ASA scolds PR start-up for client claim
Among this week's Advertising Standards Authority rulings is one that should serve as a cautionary tale for PR agencies and their in-house business development and marketing functions in particular.
The case concerns the website of Michael Davis’ start-up Break Point PR. The site featured a number of quotes from supposed clients, incurring the apparent wrath of Fuel PR, which complained that the testimonials related to work done while Davis was at Fuel.
The ASA upheld the complaint, and said words that might strike fear into the heart of many an early-stage agency’s owner: "We considered businesses would not expect the logos and testimonials to refer to work undertaken by an employee of Break Point PR when they were with a previous employer."
Davis confirmed to PRWeek that he had freelanced at Fuel, apologised for the confusion, and reverted his website to display an "under construction" holding page as soon as the complaint was raised.
A degree of truth from Cambridge Analytica?
The data and messaging firm Cambridge Analytica’s CEO spent Tuesday morning denying to MPs that his firm had worked on the Leave.EU pro-Brexit campaign. PRWeek was the first outlet to cover the fact that the two organisations were planning to work together ahead of the 2016 referendum, in a story in November 2015.
Leave.EU has referred to working with Cambridge Analytica in multiple formats, including several press releases - one in February 2016 referred to the firm as "our key social media advisors" - and the company was present at the campaign’s November 2015 launch.

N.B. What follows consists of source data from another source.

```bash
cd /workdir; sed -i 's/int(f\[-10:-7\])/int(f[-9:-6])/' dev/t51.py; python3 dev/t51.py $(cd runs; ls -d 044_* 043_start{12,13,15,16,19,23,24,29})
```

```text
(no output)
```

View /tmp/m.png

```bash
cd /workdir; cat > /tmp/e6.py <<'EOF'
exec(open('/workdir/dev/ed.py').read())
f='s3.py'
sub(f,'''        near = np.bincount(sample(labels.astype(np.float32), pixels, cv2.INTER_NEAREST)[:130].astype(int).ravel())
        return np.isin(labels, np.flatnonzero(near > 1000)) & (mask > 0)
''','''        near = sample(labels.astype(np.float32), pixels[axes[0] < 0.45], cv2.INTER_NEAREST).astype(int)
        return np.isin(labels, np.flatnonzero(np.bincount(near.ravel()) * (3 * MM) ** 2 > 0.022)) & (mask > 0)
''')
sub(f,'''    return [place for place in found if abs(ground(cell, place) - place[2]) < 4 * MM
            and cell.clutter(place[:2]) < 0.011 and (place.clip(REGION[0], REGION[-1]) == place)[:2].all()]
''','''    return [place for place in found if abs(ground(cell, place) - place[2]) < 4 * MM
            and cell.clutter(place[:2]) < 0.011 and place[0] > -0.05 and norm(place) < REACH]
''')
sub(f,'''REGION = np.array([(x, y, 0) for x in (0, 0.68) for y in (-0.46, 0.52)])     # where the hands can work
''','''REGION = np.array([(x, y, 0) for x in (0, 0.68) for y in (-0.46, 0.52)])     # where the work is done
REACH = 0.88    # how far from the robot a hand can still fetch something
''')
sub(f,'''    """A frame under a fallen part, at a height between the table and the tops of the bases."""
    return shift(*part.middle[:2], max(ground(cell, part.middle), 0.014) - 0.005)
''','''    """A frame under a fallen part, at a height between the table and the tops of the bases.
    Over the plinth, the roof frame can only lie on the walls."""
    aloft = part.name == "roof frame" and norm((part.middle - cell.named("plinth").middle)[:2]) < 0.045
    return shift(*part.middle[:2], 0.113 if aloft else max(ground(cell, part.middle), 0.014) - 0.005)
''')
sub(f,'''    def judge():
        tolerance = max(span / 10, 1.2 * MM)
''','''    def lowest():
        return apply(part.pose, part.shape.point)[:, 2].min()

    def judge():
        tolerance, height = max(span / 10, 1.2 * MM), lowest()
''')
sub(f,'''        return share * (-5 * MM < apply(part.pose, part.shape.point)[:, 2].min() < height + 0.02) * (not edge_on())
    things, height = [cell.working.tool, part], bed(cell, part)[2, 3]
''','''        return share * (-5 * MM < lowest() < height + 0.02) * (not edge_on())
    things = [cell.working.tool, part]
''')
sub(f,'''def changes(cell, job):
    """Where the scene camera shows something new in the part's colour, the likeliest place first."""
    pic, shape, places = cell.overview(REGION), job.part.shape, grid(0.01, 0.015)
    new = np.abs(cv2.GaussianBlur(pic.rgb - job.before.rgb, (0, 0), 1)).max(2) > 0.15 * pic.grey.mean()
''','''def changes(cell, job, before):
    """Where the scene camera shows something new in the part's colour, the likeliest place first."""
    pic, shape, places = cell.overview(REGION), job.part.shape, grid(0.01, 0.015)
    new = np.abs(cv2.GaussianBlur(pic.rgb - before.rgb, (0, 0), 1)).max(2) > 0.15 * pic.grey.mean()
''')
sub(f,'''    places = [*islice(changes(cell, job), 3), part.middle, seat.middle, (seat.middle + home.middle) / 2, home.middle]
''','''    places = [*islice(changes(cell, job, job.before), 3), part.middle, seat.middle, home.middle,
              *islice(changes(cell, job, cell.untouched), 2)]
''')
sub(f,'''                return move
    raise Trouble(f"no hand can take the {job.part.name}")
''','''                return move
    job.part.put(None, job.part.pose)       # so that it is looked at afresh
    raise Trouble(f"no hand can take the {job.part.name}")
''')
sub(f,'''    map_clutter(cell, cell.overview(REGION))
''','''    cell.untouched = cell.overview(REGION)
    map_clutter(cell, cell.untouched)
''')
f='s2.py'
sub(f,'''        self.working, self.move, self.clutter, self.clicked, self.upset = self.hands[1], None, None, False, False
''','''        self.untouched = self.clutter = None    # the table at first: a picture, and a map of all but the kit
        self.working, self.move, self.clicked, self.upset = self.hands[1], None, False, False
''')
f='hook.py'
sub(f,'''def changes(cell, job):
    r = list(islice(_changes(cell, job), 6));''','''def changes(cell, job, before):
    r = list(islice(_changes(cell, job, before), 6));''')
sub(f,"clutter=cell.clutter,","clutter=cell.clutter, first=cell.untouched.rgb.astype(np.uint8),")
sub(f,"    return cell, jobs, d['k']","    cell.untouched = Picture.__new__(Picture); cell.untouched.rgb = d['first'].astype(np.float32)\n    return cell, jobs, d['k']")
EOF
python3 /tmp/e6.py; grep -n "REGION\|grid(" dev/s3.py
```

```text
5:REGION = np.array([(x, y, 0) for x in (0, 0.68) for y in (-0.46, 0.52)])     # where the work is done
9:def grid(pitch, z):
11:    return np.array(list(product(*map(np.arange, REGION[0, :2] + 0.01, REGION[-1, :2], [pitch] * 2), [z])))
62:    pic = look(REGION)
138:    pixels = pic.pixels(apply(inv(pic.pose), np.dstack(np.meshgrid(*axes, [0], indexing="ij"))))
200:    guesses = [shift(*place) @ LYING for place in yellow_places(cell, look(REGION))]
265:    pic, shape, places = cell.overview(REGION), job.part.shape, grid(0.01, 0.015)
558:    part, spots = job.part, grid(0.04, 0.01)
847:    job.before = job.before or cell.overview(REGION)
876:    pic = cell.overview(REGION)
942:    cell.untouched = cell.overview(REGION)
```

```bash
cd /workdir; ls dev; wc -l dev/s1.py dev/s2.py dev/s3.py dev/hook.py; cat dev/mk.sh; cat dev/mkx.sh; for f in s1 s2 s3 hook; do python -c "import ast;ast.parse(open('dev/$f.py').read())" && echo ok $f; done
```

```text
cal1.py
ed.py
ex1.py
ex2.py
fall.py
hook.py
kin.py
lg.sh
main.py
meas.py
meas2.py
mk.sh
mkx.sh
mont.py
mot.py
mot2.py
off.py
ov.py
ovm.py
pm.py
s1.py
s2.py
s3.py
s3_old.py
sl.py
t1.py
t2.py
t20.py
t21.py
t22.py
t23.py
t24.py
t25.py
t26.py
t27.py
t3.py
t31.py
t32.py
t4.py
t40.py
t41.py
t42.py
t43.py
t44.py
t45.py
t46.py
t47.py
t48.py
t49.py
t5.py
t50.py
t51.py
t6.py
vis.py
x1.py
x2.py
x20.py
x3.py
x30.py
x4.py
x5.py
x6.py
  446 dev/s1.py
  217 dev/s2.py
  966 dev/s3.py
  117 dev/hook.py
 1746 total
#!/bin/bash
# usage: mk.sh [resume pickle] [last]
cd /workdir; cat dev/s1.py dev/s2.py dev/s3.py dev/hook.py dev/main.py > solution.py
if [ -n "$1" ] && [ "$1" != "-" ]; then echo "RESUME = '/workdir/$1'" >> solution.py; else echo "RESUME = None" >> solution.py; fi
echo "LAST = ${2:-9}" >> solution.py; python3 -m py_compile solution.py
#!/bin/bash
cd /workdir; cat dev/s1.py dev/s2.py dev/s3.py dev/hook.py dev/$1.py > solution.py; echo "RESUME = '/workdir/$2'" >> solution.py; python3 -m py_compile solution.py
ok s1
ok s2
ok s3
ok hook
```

But the firm’s boss Alexander Nix told the Westminster committee that no such work was ever carried out. He put blame for the misconception on an article that he himself wrote in PRWeek sister title Campaign in February 2016, which he refers to as having been "drafted by a slightly overzealous PR consultant" and was "released in error" - although he didn’t elaborate when asked how such a thing might be signed off in the first place.
Arron Banks, who bankrolled Leave.EU, has since referred to the company and its CEO as "liars". Who knows what the truth is - other than the universal truth that, as per Nix, it’s often the PR people who end up getting it in the neck.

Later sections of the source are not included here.